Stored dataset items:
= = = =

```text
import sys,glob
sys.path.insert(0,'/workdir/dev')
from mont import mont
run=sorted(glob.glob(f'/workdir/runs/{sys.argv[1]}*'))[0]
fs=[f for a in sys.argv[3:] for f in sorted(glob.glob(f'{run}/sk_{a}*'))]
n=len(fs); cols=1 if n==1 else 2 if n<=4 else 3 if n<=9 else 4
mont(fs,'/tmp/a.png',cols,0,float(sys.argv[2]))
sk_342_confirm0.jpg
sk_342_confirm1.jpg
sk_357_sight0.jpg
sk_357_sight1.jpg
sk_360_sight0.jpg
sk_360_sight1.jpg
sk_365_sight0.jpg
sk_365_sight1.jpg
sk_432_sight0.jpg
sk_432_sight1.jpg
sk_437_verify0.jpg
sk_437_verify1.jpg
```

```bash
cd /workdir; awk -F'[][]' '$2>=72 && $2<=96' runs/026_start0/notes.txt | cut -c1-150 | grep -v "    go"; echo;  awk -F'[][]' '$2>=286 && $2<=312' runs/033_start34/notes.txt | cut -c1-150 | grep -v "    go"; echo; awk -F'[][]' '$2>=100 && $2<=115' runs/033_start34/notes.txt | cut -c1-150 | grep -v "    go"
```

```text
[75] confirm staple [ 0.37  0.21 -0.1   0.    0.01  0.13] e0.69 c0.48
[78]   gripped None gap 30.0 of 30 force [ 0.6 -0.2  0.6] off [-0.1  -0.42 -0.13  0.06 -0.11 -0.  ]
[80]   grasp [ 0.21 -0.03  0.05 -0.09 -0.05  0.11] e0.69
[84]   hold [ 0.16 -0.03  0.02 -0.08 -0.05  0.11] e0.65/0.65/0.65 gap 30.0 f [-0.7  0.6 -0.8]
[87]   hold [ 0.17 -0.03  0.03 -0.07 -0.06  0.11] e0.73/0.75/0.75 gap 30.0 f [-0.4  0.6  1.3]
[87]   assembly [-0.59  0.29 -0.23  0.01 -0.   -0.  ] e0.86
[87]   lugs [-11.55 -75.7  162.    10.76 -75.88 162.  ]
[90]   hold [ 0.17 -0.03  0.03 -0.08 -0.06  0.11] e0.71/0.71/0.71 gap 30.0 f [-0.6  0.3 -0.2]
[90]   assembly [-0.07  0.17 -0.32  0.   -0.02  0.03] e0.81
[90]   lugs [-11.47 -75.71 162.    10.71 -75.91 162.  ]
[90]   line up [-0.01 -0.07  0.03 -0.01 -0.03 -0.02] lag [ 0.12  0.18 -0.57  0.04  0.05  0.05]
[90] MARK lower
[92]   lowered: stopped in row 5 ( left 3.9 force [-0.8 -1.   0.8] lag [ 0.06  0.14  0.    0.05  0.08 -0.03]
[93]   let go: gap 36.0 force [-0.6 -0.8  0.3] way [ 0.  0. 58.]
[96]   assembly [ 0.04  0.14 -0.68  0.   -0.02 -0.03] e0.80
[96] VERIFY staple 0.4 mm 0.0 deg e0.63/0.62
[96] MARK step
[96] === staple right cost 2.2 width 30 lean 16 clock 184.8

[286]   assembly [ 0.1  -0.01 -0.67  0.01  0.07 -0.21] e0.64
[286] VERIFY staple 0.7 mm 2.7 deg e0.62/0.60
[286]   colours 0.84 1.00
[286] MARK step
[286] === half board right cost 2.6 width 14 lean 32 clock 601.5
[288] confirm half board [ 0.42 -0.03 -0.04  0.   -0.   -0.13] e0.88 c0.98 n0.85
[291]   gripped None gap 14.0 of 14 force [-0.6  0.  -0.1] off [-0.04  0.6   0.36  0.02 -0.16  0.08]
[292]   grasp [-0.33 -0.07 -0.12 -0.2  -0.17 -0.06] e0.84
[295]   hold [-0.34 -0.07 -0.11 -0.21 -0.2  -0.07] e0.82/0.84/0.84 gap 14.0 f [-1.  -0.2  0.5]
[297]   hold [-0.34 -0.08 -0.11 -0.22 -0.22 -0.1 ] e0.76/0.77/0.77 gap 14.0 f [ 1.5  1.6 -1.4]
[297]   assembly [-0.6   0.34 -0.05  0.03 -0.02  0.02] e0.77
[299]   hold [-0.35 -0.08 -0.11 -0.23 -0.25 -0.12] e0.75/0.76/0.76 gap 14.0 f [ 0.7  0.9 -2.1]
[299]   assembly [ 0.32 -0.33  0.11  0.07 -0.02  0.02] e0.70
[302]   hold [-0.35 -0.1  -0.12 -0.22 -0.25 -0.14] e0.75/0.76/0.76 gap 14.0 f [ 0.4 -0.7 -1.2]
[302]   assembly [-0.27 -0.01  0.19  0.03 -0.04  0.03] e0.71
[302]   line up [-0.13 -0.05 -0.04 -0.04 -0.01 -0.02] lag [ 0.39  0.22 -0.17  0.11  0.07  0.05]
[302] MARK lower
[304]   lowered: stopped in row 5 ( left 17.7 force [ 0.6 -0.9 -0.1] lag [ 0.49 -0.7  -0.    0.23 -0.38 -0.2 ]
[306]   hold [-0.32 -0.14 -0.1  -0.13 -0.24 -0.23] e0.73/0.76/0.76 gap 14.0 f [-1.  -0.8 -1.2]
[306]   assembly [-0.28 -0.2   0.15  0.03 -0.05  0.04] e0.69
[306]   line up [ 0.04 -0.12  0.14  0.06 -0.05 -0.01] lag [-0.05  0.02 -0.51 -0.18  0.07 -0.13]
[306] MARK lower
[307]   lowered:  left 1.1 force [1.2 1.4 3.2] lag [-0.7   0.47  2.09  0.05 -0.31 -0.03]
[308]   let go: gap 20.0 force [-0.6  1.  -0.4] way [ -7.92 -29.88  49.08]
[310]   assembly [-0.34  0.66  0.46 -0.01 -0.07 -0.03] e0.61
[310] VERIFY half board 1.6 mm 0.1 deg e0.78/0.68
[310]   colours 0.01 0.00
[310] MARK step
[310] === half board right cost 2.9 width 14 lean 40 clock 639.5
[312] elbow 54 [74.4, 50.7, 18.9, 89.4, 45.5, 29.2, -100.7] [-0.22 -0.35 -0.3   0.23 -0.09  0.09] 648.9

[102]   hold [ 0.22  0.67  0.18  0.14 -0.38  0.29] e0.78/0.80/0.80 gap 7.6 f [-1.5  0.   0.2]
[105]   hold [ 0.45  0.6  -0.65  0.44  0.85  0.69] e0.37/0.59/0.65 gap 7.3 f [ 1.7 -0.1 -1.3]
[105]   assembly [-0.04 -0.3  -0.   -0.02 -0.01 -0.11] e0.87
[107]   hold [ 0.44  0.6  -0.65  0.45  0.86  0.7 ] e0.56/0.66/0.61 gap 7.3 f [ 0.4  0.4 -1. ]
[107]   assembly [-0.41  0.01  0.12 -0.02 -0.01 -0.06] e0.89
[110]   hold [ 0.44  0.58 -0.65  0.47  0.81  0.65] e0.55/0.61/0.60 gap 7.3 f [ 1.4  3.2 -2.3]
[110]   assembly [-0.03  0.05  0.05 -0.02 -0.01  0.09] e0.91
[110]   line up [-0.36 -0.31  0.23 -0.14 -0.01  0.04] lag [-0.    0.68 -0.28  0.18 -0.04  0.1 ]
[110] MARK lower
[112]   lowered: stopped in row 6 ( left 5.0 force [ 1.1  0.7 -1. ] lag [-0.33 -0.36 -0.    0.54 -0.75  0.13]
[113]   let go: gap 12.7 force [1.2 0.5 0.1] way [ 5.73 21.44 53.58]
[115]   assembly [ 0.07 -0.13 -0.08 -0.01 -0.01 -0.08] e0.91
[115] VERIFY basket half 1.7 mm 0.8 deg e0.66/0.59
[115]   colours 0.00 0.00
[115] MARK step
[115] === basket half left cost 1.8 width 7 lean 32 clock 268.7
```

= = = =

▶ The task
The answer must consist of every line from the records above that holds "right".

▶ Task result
[96] === staple right cost 2.2 width 30 lean 16 clock 184.8
[286] === half board right cost 2.6 width 14 lean 32 clock 601.5
[310] === half board right cost 2.9 width 14 lean 40 clock 639.5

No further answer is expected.